Try replacing some (or all) of the all-purpose flour with whole-wheat flour, whole-wheat pastry flour and/or oats. If you are used to the taste and texture of whole-wheat, some cookies are just as satisfying when made with 100% whole-wheat flour. Using whole-wheat flour in place of all-purpose flour gives your cookies about four times the amount of fiber in every batch.
For more delicate-textured cookies or if you are still getting used to the taste and texture of whole-wheat, try using more finely milled whole-wheat pastry flour or mild-flavored white whole-wheat flour in place of about half of the all-purpose flour—you’ll still get the added benefit of extra fiber without much wheaty flavor.
Or try replacing 1/4 to 1/2 cup of the all-purpose flour with whole rolled oats or oats that have been ground into a “flour.”
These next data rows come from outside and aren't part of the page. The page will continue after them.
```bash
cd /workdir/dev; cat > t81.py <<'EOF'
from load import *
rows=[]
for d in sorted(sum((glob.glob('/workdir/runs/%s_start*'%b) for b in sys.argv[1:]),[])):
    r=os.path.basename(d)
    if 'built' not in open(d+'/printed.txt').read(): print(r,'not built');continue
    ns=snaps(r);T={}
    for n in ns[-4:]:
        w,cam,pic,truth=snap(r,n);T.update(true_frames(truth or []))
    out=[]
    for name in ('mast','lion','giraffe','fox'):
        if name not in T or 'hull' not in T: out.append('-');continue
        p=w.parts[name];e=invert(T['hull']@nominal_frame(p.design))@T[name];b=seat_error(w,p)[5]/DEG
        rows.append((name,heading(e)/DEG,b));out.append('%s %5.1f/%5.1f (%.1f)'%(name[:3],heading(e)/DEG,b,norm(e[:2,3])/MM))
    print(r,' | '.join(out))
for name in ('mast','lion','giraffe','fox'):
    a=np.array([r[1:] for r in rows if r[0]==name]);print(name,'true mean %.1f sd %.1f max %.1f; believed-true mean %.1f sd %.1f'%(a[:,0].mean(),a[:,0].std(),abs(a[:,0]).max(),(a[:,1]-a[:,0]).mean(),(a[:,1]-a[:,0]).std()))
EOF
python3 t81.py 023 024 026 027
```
Ground flaxseeds or flaxmeal can help add fiber to baked goods. Ground flaxseeds also contain alpha-linolenic acid (ALA), an omega-3 fatty acid linked to cardiovascular health. Try adding 2 to 4 tablespoons of ground flaxseeds (or flaxmeal) to a batch of cookies. The flavor of flax complements oat-based cookies or cookies that are highly spiced, such as ginger molasses cookies or snickerdoodles.